Ramos-Niembro F, Fournié G, Lambert P H
Kidney Int Suppl. 1982 May;11:S29-38.
We investigated the ability of various polyclonal B-cell activators (PBA) to induce immunoglobulin synthesis, circulating immune complexes, and rheumatoid-factor-like autoantibodies. We found that, following the injection of a PBA--bacterial lipopolysaccharide, dextran sulfate, polyriboinosinic-polyribocytidilic acid, or purified protein derivative of tubercle bacteria--a transitory formation of circulating immune complexes occurred simultaneously with an increase in immunoglobulin production. The presence of circulating immune complexes after PBA administration was documented by the 125I-Clq-binding assay and the conglutinin-binding assay, and a partial characterization of this material was achieved. Although the kinetic properties, size, and composition of the immune complexes tested varied with the PBA used, the complexes detected in each group were inactivated by mild reduction and alkylation with 2-mercaptoethanol and were unaffected by DNase treatment.
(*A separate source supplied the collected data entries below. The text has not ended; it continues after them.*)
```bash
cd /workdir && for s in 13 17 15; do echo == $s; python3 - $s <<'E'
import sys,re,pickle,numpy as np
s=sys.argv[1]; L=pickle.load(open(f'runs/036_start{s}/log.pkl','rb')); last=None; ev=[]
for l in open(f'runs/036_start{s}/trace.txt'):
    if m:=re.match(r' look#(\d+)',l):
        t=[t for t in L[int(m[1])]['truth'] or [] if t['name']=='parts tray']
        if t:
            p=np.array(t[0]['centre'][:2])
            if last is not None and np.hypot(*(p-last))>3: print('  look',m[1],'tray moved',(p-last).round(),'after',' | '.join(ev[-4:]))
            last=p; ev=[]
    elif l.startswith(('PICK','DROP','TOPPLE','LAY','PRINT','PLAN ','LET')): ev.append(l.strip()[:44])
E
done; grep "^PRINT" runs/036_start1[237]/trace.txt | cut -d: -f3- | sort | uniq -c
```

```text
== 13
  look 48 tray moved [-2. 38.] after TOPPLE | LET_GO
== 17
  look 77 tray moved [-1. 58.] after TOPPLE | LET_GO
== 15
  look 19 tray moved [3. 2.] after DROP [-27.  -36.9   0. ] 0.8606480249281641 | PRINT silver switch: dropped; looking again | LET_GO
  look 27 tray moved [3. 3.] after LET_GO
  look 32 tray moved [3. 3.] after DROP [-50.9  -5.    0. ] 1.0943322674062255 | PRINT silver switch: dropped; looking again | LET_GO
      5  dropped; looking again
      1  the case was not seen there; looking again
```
In the mice injected with bacterial lipopolysaccharide, the induction of circulating immune complexes correlated significantly with the presence of rheumatoid-factor-like antibodies, suggesting that this autoantibody may be present within the detected immune complexes. In tissues, glomerular deposits of IgM, IgG, and C3 were observed in a pattern compatible with the deposition of immune complexes. These deposits were progressively associated with marked glomerular abnormalities in mice chronically injected with LPS during 1 year. These data suggest that the induction of polyclonal antibody synthesis, which occurs in a variety of infectious or autoimmune diseases, may be responsible for the high incidence and persistence of immune complexes in these diseases. Such complexes would involve primarily autoantigens and corresponding autoantibodies, such as rheumatoid factor IgG complexes, without the participation of any specific bacterial, viral, or parasitic antigen.
我们研究了各种多克隆B细胞激活剂(PBA)诱导免疫球蛋白合成、循环免疫复合物和类风湿因子样自身抗体的能力。我们发现,在注射一种PBA——细菌脂多糖、硫酸葡聚糖、聚肌苷酸-聚胞苷酸或结核杆菌纯化蛋白衍生物后——循环免疫复合物的短暂形成与免疫球蛋白产生的增加同时发生。通过125I-Clq结合试验和胶固素结合试验记录了PBA给药后循环免疫复合物的存在,并对该物质进行了部分特性鉴定。尽管所测试的免疫复合物的动力学特性、大小和组成因所用的PBA而异,但每组中检测到的复合物经2-巯基乙醇轻度还原和烷基化后失活,且不受DNase处理的影响。在注射细菌脂多糖的小鼠中,循环免疫复合物的诱导与类风湿因子样抗体的存在显著相关,这表明这种自身抗体可能存在于检测到的免疫复合物中。在组织中,观察到IgM、IgG和C3的肾小球沉积物,其模式与免疫复合物的沉积一致。在1年期间长期注射LPS的小鼠中,这些沉积物逐渐与明显的肾小球异常相关。这些数据表明,在多种感染性或自身免疫性疾病中发生的多克隆抗体合成的诱导,可能是这些疾病中免疫复合物高发生率和持续存在的原因。此类复合物主要涉及自身抗原和相应的自身抗体,如类风湿因子IgG复合物,而无需任何特定细菌、病毒或寄生虫抗原的参与。